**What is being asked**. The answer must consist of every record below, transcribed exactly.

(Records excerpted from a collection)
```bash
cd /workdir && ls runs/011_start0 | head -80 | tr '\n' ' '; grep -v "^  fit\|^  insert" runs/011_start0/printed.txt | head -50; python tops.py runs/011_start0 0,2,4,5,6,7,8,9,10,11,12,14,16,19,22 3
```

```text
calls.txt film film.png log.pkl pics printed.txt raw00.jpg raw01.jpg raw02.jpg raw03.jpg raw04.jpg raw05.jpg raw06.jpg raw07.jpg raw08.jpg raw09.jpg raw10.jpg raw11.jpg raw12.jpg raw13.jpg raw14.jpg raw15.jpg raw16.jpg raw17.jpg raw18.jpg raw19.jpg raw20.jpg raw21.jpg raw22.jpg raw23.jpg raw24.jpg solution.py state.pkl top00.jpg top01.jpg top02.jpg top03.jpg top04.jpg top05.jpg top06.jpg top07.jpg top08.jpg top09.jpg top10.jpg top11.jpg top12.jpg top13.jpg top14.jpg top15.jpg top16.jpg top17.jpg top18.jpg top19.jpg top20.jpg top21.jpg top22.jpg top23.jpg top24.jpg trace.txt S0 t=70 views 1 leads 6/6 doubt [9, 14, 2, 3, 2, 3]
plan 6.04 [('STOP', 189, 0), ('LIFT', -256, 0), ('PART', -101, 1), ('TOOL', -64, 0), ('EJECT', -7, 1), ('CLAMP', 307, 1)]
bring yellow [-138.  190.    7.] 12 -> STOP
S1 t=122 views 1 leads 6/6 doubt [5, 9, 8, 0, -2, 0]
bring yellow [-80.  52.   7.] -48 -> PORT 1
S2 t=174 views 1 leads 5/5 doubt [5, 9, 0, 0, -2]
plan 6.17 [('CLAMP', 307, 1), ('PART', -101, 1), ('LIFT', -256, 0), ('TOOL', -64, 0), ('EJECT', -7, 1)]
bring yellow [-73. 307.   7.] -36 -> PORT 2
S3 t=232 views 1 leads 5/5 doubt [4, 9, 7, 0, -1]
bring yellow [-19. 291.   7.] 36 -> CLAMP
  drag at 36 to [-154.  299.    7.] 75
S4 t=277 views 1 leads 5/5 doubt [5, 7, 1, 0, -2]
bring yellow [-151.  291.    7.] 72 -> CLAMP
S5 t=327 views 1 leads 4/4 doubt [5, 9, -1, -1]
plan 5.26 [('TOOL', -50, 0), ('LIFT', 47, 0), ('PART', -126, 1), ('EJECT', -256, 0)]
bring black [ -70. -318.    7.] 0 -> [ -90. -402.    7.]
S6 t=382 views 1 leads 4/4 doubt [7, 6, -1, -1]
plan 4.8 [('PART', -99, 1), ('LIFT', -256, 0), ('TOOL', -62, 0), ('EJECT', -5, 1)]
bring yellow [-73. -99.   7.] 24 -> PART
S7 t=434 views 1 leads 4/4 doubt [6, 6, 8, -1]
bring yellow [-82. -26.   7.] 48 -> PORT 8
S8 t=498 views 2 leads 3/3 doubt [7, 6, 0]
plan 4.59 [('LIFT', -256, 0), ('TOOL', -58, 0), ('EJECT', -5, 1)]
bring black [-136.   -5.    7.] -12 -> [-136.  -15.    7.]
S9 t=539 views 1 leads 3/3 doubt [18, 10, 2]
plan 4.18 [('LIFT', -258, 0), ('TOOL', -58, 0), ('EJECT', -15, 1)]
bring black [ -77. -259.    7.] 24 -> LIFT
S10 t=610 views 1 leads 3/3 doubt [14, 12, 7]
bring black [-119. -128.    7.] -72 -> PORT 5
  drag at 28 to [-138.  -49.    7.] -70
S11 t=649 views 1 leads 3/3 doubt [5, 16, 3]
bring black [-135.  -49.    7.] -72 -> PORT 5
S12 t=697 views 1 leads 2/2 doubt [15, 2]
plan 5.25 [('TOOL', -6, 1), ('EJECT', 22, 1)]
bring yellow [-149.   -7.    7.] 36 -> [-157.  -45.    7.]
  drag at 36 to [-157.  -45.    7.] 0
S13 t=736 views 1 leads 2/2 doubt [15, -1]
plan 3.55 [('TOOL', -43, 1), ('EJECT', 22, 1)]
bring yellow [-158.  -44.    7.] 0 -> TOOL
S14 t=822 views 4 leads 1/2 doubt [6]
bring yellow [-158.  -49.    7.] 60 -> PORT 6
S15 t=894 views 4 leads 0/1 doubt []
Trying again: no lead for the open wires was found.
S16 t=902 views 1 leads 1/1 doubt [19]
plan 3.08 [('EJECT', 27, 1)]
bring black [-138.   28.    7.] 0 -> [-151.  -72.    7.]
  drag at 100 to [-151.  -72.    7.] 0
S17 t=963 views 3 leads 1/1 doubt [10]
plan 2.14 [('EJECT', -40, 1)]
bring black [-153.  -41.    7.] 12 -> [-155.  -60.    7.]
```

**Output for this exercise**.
```bash
cd /workdir && ls runs/011_start0 | head -80 | tr '\n' ' '; grep -v "^  fit\|^  insert" runs/011_start0/printed.txt | head -50; python tops.py runs/011_start0 0,2,4,5,6,7,8,9,10,11,12,14,16,19,22 3
```

```text
calls.txt film film.png log.pkl pics printed.txt raw00.jpg raw01.jpg raw02.jpg raw03.jpg raw04.jpg raw05.jpg raw06.jpg raw07.jpg raw08.jpg raw09.jpg raw10.jpg raw11.jpg raw12.jpg raw13.jpg raw14.jpg raw15.jpg raw16.jpg raw17.jpg raw18.jpg raw19.jpg raw20.jpg raw21.jpg raw22.jpg raw23.jpg raw24.jpg solution.py state.pkl top00.jpg top01.jpg top02.jpg top03.jpg top04.jpg top05.jpg top06.jpg top07.jpg top08.jpg top09.jpg top10.jpg top11.jpg top12.jpg top13.jpg top14.jpg top15.jpg top16.jpg top17.jpg top18.jpg top19.jpg top20.jpg top21.jpg top22.jpg top23.jpg top24.jpg trace.txt S0 t=70 views 1 leads 6/6 doubt [9, 14, 2, 3, 2, 3]
plan 6.04 [('STOP', 189, 0), ('LIFT', -256, 0), ('PART', -101, 1), ('TOOL', -64, 0), ('EJECT', -7, 1), ('CLAMP', 307, 1)]
bring yellow [-138.  190.    7.] 12 -> STOP
S1 t=122 views 1 leads 6/6 doubt [5, 9, 8, 0, -2, 0]
bring yellow [-80.  52.   7.] -48 -> PORT 1
S2 t=174 views 1 leads 5/5 doubt [5, 9, 0, 0, -2]
plan 6.17 [('CLAMP', 307, 1), ('PART', -101, 1), ('LIFT', -256, 0), ('TOOL', -64, 0), ('EJECT', -7, 1)]
bring yellow [-73. 307.   7.] -36 -> PORT 2
S3 t=232 views 1 leads 5/5 doubt [4, 9, 7, 0, -1]
bring yellow [-19. 291.   7.] 36 -> CLAMP
  drag at 36 to [-154.  299.    7.] 75
S4 t=277 views 1 leads 5/5 doubt [5, 7, 1, 0, -2]
bring yellow [-151.  291.    7.] 72 -> CLAMP
S5 t=327 views 1 leads 4/4 doubt [5, 9, -1, -1]
plan 5.26 [('TOOL', -50, 0), ('LIFT', 47, 0), ('PART', -126, 1), ('EJECT', -256, 0)]
bring black [ -70. -318.    7.] 0 -> [ -90. -402.    7.]
S6 t=382 views 1 leads 4/4 doubt [7, 6, -1, -1]
plan 4.8 [('PART', -99, 1), ('LIFT', -256, 0), ('TOOL', -62, 0), ('EJECT', -5, 1)]
bring yellow [-73. -99.   7.] 24 -> PART
S7 t=434 views 1 leads 4/4 doubt [6, 6, 8, -1]
bring yellow [-82. -26.   7.] 48 -> PORT 8
S8 t=498 views 2 leads 3/3 doubt [7, 6, 0]
plan 4.59 [('LIFT', -256, 0), ('TOOL', -58, 0), ('EJECT', -5, 1)]
bring black [-136.   -5.    7.] -12 -> [-136.  -15.    7.]
S9 t=539 views 1 leads 3/3 doubt [18, 10, 2]
plan 4.18 [('LIFT', -258, 0), ('TOOL', -58, 0), ('EJECT', -15, 1)]
bring black [ -77. -259.    7.] 24 -> LIFT
S10 t=610 views 1 leads 3/3 doubt [14, 12, 7]
bring black [-119. -128.    7.] -72 -> PORT 5
  drag at 28 to [-138.  -49.    7.] -70
S11 t=649 views 1 leads 3/3 doubt [5, 16, 3]
bring black [-135.  -49.    7.] -72 -> PORT 5
S12 t=697 views 1 leads 2/2 doubt [15, 2]
plan 5.25 [('TOOL', -6, 1), ('EJECT', 22, 1)]
bring yellow [-149.   -7.    7.] 36 -> [-157.  -45.    7.]
  drag at 36 to [-157.  -45.    7.] 0
S13 t=736 views 1 leads 2/2 doubt [15, -1]
plan 3.55 [('TOOL', -43, 1), ('EJECT', 22, 1)]
bring yellow [-158.  -44.    7.] 0 -> TOOL
S14 t=822 views 4 leads 1/2 doubt [6]
bring yellow [-158.  -49.    7.] 60 -> PORT 6
S15 t=894 views 4 leads 0/1 doubt []
Trying again: no lead for the open wires was found.
S16 t=902 views 1 leads 1/1 doubt [19]
plan 3.08 [('EJECT', 27, 1)]
bring black [-138.   28.    7.] 0 -> [-151.  -72.    7.]
  drag at 100 to [-151.  -72.    7.] 0
S17 t=963 views 3 leads 1/1 doubt [10]
plan 2.14 [('EJECT', -40, 1)]
bring black [-153.  -41.    7.] 12 -> [-155.  -60.    7.]
```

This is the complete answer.